The Commission was the public face of the Unionist government’s response to the wave of unrest sweeping the country. At the same time as White was secretly asking for naval support, and the military and police forces were dispatching their undercover agents to spy on and harass the Reds, the Borden cabinet wanted to show that it was at least considering the demands for progressive reform coming from many quarters of society. It also wanted to assess how much of the present discontent was based on legitimate grievances and how much on the infamous “outside agitators” that employers loved to blame. As a result, not many days after the Western Labor Conference in Calgary, Ottawa announced the creation of the Mathers Commission, consisting of the Chief Justice and six other commissioners: three business representatives and three from the world of labour, including Tom Moore, president of the national Trades and Labor Congress.
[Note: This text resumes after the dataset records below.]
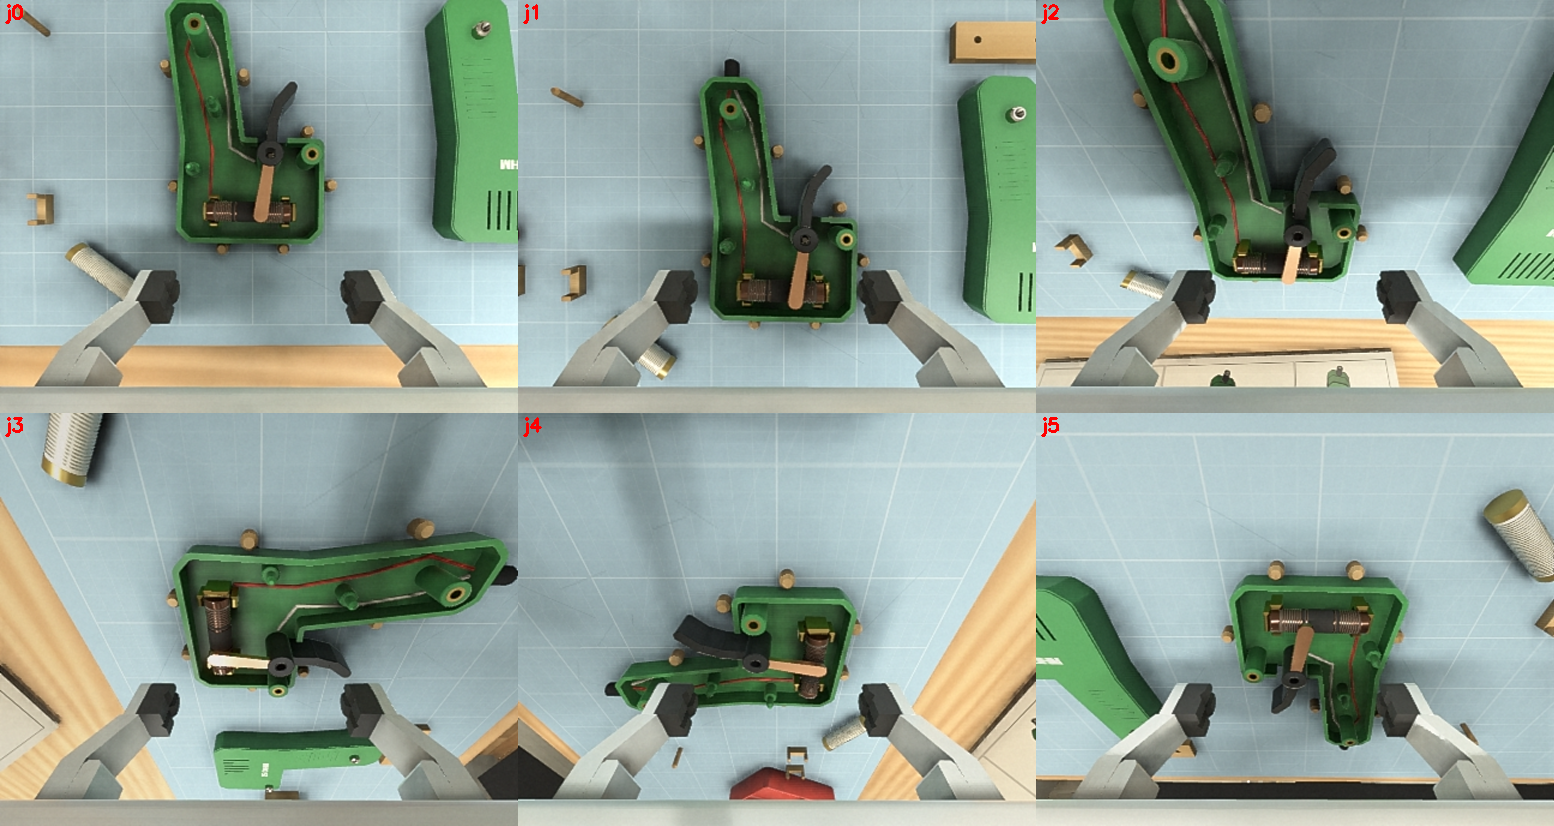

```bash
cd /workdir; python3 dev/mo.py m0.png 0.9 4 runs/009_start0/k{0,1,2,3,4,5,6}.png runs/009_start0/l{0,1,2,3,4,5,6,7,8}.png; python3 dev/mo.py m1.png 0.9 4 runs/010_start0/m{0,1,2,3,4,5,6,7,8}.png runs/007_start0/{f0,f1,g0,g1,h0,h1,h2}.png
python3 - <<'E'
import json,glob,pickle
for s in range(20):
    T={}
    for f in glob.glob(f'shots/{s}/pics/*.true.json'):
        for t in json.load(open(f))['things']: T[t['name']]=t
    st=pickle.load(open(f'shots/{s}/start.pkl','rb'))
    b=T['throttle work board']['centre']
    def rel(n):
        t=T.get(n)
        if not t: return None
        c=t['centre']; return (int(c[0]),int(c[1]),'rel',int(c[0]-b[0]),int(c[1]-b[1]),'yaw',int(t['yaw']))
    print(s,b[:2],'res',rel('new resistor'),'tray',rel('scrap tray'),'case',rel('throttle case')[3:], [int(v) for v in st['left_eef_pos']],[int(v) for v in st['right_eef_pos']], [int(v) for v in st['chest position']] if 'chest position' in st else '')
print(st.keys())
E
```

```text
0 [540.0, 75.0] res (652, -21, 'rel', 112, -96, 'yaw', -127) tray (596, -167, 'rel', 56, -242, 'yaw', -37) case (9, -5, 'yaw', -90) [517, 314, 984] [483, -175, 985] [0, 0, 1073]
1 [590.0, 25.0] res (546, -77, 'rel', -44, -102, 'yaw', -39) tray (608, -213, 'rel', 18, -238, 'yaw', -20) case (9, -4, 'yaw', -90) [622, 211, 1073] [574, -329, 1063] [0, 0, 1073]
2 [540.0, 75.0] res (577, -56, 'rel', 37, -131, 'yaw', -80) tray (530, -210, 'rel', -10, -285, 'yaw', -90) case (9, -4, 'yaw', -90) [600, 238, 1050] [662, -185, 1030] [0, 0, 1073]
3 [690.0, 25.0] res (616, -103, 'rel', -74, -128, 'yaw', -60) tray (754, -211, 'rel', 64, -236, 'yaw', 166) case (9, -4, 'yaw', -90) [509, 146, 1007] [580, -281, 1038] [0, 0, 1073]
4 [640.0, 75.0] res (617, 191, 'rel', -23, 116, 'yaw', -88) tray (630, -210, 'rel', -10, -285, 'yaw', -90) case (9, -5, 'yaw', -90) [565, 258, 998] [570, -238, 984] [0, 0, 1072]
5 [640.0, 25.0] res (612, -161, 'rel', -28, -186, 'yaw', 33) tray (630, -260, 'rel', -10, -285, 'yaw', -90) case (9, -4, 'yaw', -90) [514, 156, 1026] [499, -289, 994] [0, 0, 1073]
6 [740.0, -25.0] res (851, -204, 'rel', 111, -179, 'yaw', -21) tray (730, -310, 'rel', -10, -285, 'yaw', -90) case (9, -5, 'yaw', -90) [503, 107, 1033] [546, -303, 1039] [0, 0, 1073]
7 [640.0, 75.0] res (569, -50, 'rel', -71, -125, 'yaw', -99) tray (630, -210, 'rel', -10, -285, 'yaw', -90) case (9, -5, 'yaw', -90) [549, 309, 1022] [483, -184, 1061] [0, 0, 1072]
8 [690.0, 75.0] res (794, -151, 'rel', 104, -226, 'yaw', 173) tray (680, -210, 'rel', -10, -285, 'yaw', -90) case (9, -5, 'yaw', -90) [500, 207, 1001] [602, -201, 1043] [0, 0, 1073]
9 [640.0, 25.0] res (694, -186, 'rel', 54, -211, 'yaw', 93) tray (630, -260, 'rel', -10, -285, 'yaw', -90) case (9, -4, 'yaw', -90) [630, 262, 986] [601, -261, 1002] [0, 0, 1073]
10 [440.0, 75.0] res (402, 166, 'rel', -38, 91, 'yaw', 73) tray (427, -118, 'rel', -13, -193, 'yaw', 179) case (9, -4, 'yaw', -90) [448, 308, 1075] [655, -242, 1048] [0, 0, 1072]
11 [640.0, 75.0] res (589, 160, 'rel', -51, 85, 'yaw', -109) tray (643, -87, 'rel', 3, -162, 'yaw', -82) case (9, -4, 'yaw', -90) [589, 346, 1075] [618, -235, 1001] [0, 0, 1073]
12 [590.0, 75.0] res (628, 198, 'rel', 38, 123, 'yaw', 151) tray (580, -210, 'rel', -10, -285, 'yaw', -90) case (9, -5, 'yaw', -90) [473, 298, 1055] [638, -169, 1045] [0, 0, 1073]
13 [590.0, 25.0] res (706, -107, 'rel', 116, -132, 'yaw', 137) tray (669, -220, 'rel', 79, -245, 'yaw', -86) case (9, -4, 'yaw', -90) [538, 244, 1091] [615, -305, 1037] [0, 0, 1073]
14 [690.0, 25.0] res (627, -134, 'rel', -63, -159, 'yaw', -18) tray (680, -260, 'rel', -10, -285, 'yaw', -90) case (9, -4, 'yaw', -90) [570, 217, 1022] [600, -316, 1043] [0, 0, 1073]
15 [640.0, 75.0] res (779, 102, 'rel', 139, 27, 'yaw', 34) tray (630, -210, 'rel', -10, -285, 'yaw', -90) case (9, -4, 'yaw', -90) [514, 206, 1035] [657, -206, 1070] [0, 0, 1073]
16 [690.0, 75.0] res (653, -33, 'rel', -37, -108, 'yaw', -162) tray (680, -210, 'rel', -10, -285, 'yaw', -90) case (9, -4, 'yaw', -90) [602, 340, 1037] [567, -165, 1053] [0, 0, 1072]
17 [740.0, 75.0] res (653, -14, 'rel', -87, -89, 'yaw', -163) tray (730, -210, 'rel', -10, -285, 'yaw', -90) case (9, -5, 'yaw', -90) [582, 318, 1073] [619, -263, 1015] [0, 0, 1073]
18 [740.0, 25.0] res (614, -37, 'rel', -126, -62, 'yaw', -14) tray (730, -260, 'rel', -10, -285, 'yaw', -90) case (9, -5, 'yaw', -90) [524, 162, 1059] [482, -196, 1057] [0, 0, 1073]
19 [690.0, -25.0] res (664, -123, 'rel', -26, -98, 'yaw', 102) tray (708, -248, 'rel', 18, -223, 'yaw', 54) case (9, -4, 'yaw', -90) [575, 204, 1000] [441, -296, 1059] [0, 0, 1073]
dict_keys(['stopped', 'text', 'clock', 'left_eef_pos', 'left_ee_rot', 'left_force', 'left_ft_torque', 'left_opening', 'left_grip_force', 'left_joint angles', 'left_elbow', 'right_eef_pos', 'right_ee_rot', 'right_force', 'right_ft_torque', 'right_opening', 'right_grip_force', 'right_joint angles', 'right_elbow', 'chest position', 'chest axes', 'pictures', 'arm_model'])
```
Many activists dismissed the commission as a ploy to camouflage the government’s actual disinterest in reform. After it was all over, John Bruce, one of the labour representatives on the Commission, said it was “one of the bitterest lessons that ever I learned about political chicanery.” But this was probably unfair. Government ministers certainly wanted to defuse the powder keg, but they hoped that the Commission might actually do some good, first of all by identifying the extent of the discontent and second by providing some ideas that would help map out a moderate middle ground between left and right. Or, in the words of Chairman Mathers, the commission wanted to find ways “for establishing permanent improvements in the relations between employers and employees.” Obviously the government hoped that organized labour would buy into the moderate option, but this is not the same thing as calling the Commission a cynical ploy designed to drown significant reform in an ocean of talk.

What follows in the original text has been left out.